The PhiLL(er)



In Defense of Fort Useless Cover
The Unsacred Hearts

In Defense of Fort Useless
Serious Business Records

I am currently listening to perfectly dirty, bad attitude purveying, classically inspired garage rock. I like In Defense of Fort Useless by The Unsacred Hearts because, if the band at all resembles their music in person, I would want to hang out with them. In fact, they sound much cooler than any band I’ve never heard of has the right to sound, and that makes me jealous and angry.

The record notes the newish garage rock sound, but draws mostly from earlier punk and garage rock stylings. In other words, as compared to recently popular rock bands, guitars fuller sounding, drums quieter, and singer less prone to narcissistic note holding or screaming.

More to the point, this record has tales of desperation told in the puck rock vein of lyrics, while using the garage rock vein of chord shuffling and drum pounding. A direct musical comparison would rest somewhere in-between the Strokes and Seattle’s the Lights.

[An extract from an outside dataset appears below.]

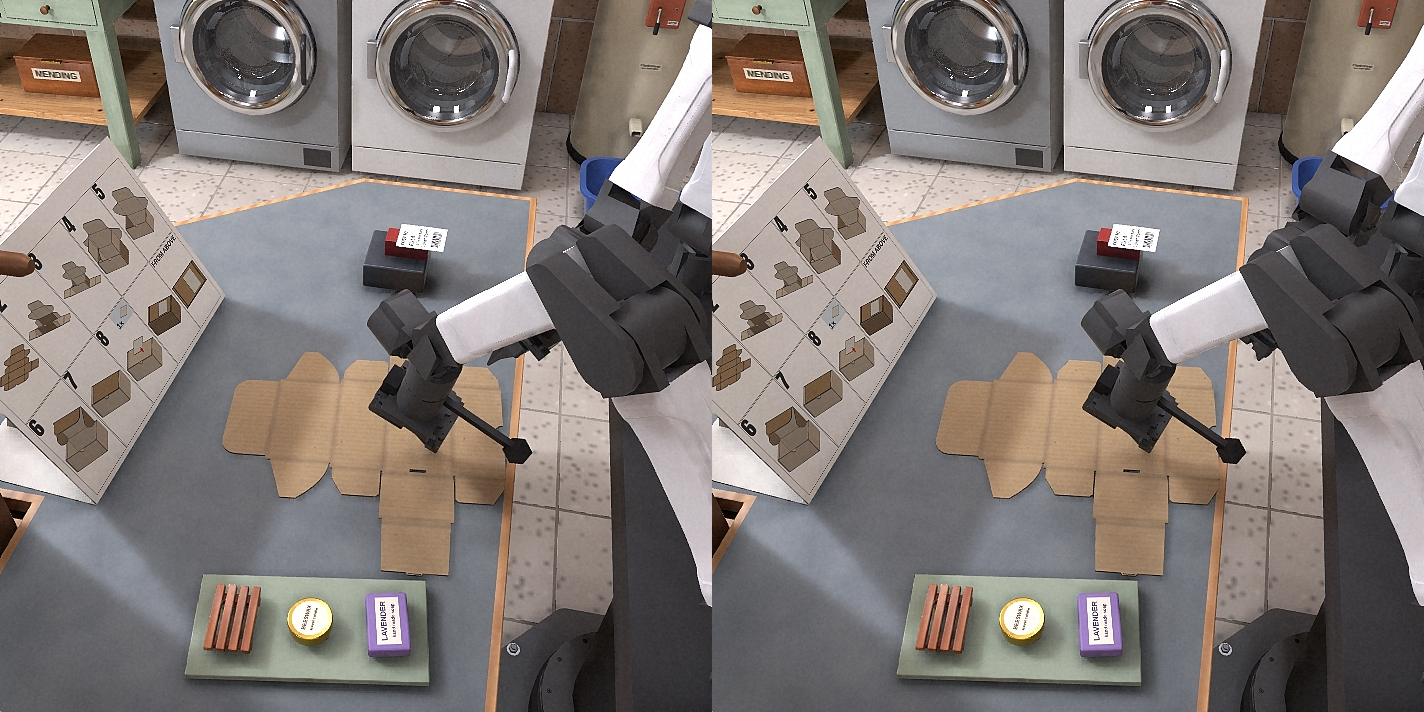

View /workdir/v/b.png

The Unsacred Hearts are a little smoother, less syncopated, than the Lights, but much edgier than their financially stable NYC neighbors, the Strokes.

Speaking of the city, In Defense of Fort Useless makes quite a few references to life in the urban jungle. Now obviously, it has become very cool to trash the whole Brooklyn scene as played out, but let me be honest for a moment: when you’re young, it’s always cool to live in the city. Speaking from experience, as someone who turned eighteen within the last year, I can defiantly say that while that jaded thirty-something brain I have may harbor doubts about the coolness of ashcan-school art packaged for consumption by iTunes grabbing youngsters, the rest of me just wants to go to school at NYU, see shows at the Knitting Factory on the weekends, and get one of those really rad haircuts that sweeps to the side.

So what I’m really saying is: intimate, poised lyrics about smoking, drinking, and doing blow. Obviously, this is just a cover, a symbolic veil for the wordsmith’s genuine distress about the decay of urban society.

Buy the record if you thought this review was witty or if you want to move with me to Williamsburg.